Focus on the road. A DUI is the last thing you need right now. If you focus on how you might fail, then you will have to take another sick day and you have already taken two this month.

Even if you only have one bullet left in the gun and you have to hit the target, focus on the target. Okay, put down the gun. You've gone too far and he's not worth it.

Play long enough and you might get lucky. If you survive long enough to see tomorrow, it will bring you coffee and your paycheck. It will also bring you the staff meeting, but try not to think about that now.

Don’t take it personally – the predicament that you are in is probably all your fault. You had the tequila. You made the decisions.

But you knew the job was lame when you took it. Everybody makes mistakes. Just ask the last person you hooked up with. Giving yourself an “F” doesn’t help. But harassing the intern might. Or maybe writing parodies of rich people's essays on TechCrunch.

Remember that this is what separates the women from the girls, or is it what separates the men from the boys? Unless you're in a sweatshop, in which case it's just all kids. Wait. What was I saying?

The end

When you are in The Struggle, nothing is easy and nothing feels right. You have dropped into the abyss and you may never get out. Who are we kidding: You will never get out. But work on your book proposal anyway. In my own experience, but for some unexpected luck and help, I would not have even found my pants today.

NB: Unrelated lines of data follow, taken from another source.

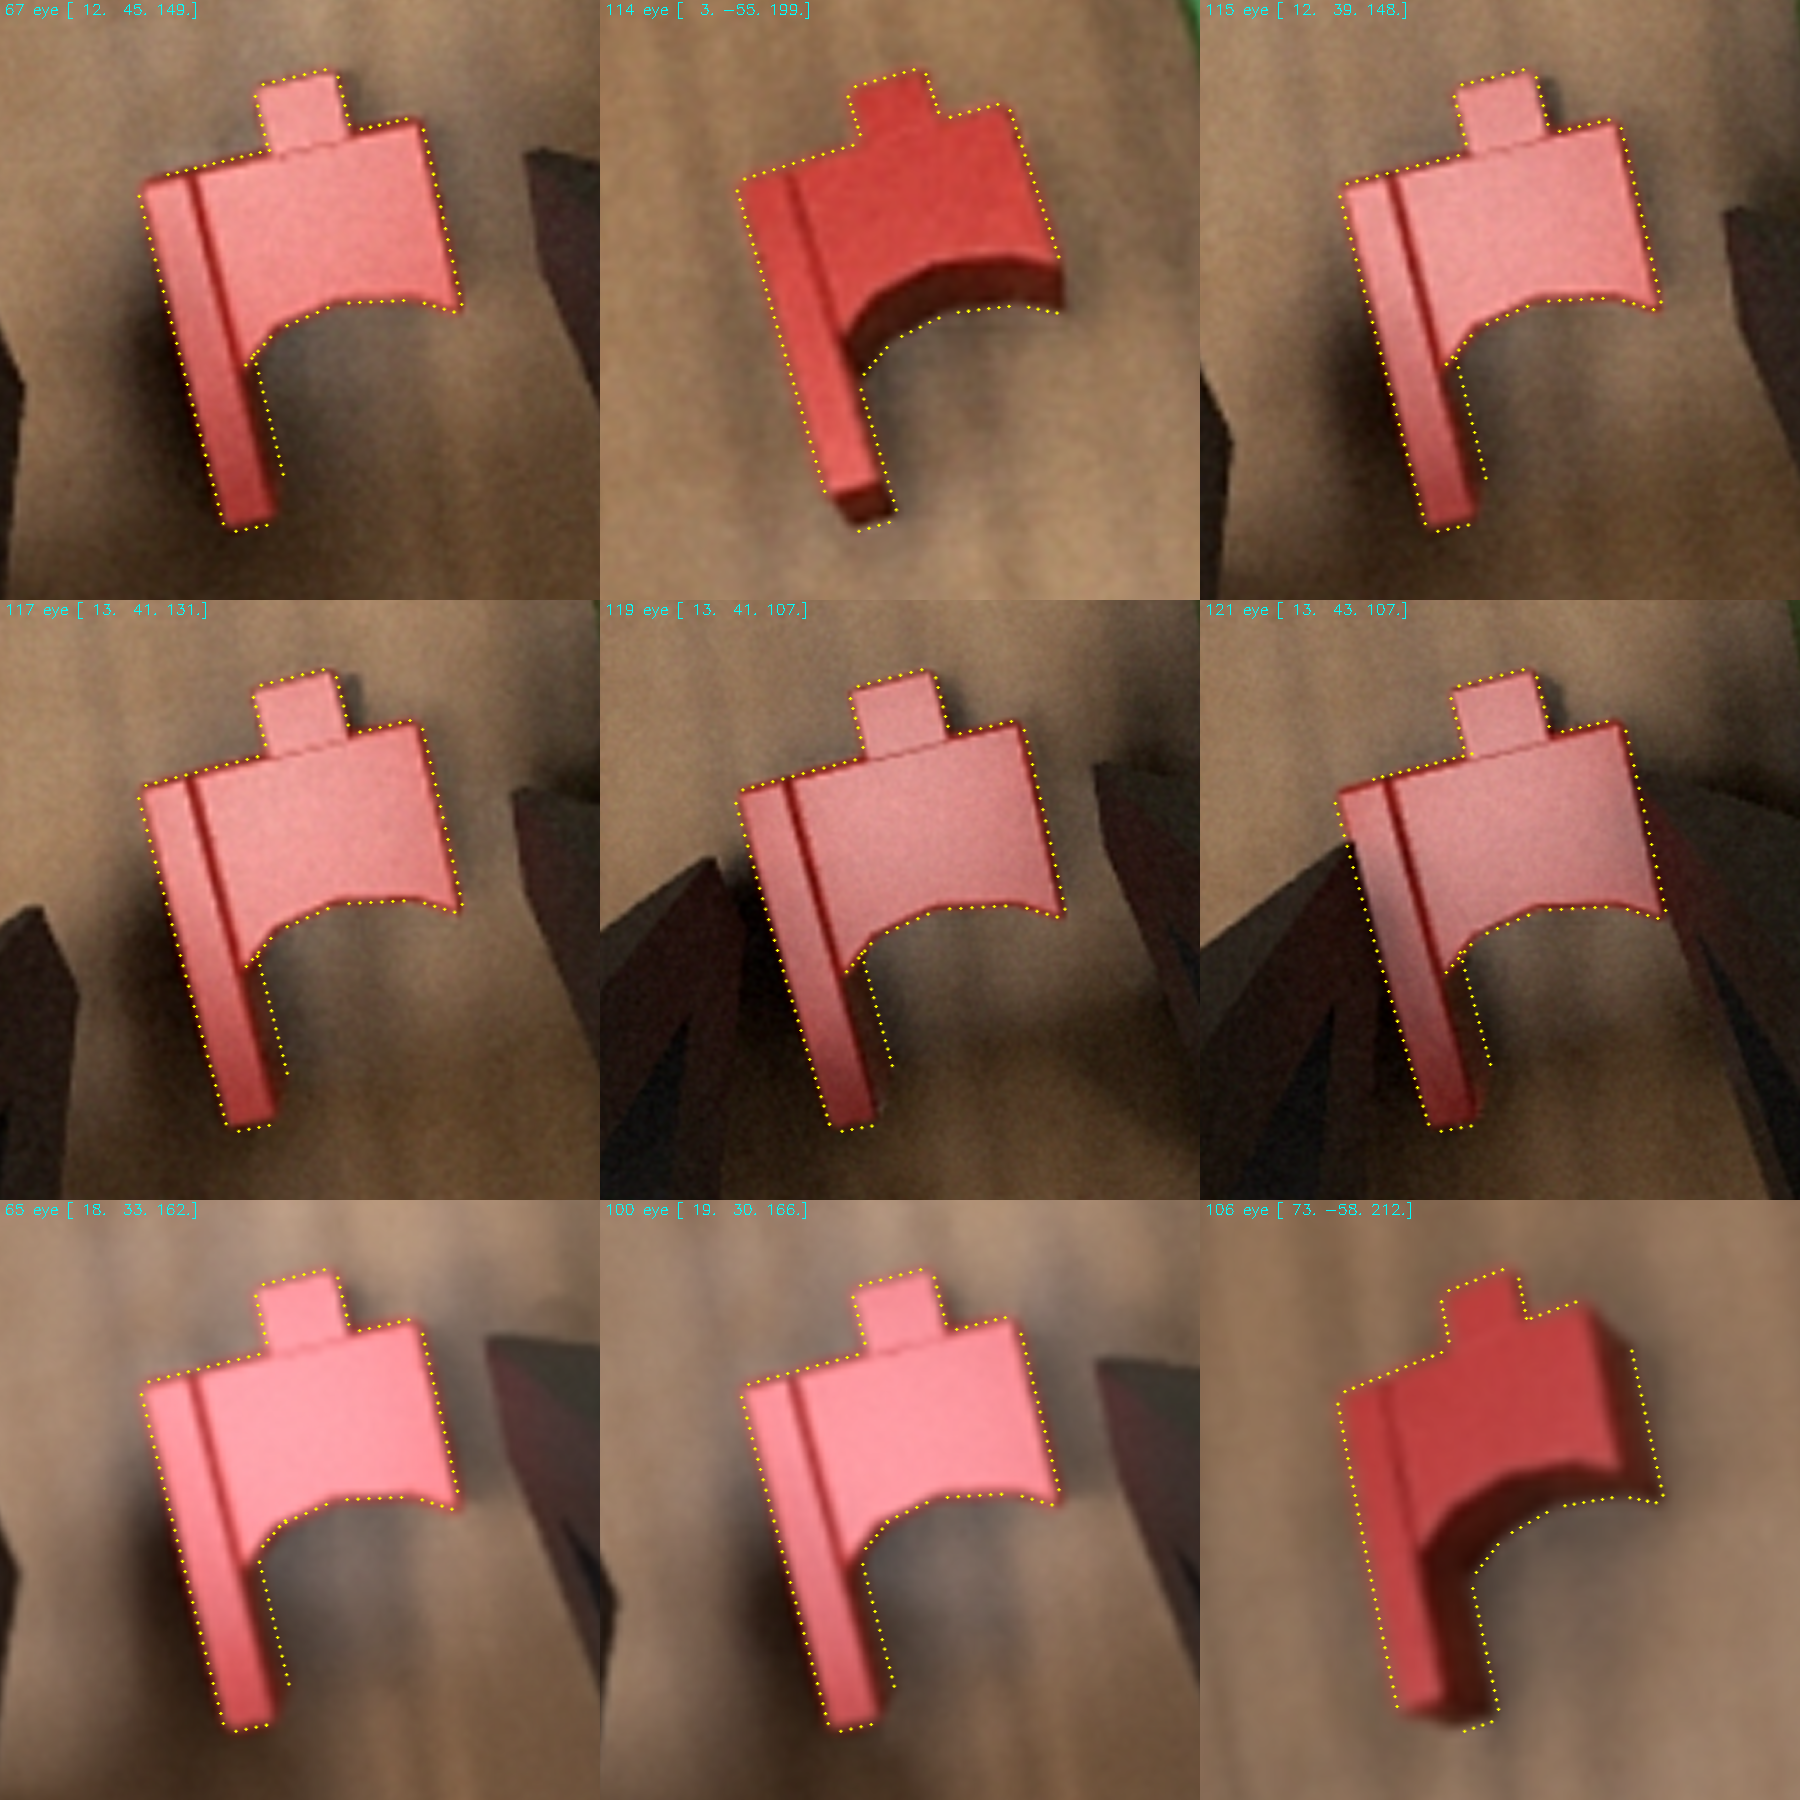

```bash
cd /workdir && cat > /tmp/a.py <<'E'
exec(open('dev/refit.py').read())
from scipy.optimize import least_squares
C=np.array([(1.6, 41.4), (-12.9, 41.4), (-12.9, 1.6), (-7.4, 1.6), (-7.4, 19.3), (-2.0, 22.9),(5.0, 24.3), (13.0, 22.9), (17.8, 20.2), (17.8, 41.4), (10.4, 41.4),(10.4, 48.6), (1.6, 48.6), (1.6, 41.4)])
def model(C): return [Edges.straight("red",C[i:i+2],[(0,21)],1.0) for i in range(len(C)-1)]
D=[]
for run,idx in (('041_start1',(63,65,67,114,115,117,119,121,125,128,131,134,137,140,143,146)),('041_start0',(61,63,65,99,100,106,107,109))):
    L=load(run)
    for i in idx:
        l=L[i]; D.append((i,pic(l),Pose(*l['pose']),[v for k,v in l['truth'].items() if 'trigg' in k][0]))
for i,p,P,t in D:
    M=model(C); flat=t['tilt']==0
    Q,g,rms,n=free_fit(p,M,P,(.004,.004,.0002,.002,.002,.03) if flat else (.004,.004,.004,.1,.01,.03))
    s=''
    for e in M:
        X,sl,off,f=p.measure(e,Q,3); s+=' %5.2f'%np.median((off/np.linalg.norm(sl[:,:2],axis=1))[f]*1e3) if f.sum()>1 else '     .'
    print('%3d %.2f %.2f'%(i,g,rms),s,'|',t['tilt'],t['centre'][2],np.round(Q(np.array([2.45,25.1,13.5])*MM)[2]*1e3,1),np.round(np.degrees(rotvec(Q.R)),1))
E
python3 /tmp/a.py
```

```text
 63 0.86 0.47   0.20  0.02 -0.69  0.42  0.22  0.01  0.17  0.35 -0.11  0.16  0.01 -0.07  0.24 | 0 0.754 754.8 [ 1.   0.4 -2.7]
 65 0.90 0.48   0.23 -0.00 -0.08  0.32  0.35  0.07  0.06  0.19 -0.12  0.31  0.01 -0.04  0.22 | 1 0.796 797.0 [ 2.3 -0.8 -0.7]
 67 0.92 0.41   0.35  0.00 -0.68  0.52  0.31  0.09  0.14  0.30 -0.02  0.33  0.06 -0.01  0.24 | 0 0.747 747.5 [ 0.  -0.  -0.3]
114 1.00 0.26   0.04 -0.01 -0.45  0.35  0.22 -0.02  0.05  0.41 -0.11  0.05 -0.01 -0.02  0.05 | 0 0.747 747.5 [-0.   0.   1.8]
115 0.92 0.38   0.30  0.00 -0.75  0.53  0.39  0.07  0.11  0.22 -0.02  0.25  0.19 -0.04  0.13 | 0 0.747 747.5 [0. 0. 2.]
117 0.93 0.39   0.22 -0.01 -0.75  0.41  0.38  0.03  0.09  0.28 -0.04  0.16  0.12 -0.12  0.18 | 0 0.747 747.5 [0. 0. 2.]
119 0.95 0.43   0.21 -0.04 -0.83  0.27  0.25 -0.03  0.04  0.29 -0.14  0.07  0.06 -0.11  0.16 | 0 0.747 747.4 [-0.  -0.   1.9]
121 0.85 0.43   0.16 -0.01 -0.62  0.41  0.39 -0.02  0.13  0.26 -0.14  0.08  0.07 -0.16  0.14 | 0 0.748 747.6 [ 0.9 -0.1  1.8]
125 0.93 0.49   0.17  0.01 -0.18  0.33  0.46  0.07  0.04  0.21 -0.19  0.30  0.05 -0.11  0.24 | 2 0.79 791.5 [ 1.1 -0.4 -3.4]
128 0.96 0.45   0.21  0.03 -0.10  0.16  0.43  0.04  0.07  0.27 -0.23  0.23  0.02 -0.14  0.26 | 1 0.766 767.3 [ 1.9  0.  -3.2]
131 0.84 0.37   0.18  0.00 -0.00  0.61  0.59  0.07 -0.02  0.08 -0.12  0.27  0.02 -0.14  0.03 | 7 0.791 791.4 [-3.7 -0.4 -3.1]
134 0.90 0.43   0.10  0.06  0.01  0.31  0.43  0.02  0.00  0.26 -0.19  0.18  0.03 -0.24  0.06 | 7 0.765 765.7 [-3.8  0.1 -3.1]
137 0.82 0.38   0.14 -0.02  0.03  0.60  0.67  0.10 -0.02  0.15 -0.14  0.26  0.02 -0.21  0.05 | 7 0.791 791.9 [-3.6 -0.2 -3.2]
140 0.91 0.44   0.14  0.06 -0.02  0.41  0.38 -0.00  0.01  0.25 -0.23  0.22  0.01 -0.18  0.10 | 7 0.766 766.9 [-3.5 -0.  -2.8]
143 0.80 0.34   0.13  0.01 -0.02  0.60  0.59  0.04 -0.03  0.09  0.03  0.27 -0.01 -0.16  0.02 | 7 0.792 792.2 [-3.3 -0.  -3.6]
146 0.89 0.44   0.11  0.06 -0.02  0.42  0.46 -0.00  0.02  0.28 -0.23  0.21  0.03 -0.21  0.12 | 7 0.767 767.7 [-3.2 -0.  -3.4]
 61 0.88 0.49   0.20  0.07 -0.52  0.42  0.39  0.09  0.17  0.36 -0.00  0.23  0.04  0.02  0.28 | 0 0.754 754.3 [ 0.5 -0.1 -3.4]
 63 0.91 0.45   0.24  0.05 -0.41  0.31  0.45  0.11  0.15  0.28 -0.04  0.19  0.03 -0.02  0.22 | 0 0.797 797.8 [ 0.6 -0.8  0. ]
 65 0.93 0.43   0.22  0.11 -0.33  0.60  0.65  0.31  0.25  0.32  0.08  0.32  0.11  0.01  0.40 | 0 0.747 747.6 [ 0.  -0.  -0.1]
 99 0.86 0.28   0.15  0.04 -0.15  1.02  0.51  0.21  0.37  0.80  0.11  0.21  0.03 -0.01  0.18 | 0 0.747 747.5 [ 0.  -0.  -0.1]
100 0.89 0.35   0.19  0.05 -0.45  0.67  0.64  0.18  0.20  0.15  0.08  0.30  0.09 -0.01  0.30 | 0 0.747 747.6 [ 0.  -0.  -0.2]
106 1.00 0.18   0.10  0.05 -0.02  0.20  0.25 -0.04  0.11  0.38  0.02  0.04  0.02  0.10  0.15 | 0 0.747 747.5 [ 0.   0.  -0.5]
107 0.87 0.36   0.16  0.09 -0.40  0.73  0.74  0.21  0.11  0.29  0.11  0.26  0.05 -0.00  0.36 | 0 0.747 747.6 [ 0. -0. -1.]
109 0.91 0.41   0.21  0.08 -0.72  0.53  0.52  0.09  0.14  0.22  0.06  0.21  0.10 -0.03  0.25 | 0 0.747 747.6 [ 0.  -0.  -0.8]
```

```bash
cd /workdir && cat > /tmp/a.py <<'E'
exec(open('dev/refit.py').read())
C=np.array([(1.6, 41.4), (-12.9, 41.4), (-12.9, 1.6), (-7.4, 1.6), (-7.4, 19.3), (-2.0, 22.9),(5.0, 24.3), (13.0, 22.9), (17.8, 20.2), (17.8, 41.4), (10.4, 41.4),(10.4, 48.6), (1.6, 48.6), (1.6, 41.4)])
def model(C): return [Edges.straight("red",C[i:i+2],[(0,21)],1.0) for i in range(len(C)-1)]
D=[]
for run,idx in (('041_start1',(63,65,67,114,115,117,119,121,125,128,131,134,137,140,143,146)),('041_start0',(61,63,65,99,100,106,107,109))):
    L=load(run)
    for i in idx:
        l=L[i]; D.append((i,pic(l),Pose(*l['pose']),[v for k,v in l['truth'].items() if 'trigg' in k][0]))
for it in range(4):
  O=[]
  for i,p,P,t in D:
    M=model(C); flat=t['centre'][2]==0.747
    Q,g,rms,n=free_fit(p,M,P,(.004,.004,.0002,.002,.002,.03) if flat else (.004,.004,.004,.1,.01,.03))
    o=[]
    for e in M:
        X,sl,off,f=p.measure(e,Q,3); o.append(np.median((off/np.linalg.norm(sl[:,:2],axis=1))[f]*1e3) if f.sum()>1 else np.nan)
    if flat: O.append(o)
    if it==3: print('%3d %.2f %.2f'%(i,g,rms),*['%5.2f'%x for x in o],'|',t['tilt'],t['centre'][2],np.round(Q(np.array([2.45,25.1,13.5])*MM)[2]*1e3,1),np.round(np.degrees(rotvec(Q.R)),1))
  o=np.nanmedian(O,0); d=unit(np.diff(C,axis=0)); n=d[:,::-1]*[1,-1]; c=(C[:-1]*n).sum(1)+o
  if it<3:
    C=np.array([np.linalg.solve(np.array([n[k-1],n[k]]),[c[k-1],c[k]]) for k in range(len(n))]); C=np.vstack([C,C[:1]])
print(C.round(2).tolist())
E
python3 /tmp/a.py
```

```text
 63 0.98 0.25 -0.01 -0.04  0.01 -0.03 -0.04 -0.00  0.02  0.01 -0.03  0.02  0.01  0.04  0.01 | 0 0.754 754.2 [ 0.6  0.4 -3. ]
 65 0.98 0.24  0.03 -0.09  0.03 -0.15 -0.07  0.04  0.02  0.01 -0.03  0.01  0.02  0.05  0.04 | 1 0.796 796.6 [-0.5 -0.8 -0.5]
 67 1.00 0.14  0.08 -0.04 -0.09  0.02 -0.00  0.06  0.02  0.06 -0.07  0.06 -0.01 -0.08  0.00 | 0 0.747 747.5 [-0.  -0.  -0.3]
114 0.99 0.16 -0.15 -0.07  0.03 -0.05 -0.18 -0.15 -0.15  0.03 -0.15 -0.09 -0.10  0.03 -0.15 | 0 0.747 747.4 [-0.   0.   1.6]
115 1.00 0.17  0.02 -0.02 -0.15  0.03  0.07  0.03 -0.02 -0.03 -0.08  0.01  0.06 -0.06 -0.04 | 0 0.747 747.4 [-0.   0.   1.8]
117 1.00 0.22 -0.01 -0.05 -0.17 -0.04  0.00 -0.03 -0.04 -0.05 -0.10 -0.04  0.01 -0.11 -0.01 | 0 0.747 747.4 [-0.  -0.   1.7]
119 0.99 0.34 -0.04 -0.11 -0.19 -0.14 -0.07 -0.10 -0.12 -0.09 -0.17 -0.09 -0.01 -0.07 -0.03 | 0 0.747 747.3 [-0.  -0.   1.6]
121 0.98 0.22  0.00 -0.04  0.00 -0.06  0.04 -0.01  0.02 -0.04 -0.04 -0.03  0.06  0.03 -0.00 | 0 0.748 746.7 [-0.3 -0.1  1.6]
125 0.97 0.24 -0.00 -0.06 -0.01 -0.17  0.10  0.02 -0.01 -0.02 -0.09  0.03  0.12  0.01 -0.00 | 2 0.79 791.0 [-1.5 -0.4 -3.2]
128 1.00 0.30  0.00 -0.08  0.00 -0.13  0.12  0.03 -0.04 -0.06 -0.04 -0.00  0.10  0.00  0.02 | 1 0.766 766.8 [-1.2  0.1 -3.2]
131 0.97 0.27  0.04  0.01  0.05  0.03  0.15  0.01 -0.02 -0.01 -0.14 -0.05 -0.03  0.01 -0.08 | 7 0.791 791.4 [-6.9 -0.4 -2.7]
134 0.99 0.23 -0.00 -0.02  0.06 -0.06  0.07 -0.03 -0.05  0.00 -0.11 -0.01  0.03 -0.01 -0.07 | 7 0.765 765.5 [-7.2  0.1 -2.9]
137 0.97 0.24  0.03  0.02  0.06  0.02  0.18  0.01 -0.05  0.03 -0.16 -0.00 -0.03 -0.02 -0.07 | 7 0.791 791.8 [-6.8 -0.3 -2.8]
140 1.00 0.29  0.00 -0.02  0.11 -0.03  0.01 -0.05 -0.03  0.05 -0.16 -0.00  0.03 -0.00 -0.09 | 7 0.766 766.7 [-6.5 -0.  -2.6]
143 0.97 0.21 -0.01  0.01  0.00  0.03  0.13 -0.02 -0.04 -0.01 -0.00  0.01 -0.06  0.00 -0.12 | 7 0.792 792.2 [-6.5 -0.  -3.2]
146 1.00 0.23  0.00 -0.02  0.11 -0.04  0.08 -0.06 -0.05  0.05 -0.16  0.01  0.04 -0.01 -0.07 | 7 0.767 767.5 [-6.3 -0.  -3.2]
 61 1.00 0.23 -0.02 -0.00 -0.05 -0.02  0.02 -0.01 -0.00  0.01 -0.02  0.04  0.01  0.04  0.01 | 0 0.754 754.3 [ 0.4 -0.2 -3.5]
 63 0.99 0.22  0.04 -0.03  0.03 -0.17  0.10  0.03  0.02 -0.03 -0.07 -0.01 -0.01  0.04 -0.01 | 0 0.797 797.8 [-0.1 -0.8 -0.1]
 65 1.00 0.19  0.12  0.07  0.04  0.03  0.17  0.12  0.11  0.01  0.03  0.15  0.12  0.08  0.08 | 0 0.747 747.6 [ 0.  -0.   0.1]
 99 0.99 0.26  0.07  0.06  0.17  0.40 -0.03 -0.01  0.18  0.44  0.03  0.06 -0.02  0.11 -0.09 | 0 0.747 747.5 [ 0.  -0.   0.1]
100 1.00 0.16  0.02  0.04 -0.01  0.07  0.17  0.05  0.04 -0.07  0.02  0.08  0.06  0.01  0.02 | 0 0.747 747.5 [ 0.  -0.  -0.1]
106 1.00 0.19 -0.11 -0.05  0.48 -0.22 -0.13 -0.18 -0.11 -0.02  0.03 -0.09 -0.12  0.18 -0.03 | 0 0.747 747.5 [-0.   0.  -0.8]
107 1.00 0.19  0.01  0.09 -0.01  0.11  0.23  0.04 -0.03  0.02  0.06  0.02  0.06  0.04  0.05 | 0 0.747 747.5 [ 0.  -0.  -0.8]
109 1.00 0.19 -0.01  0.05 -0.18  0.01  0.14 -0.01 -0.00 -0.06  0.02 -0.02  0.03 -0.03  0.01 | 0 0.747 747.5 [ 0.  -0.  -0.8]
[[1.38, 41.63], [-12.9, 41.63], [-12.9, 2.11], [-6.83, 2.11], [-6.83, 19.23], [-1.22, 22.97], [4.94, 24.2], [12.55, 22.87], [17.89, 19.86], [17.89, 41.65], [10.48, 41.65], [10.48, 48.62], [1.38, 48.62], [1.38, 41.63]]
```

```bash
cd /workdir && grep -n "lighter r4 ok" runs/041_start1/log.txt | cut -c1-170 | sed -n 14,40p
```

So to all of you in it, may you find strength and may you find peace. Because you probably won't find a bonus this year.

*Disclaimer: This is fictional. It is an amalgam of experiences, mine and others'. It remains true, for better or for worse, that I have never in my life smoked pot. Similarly, stealing petty office items is a weak fabrication that any startup employee would immediately sniff out, because most startups do not have anything in the office worth stealing.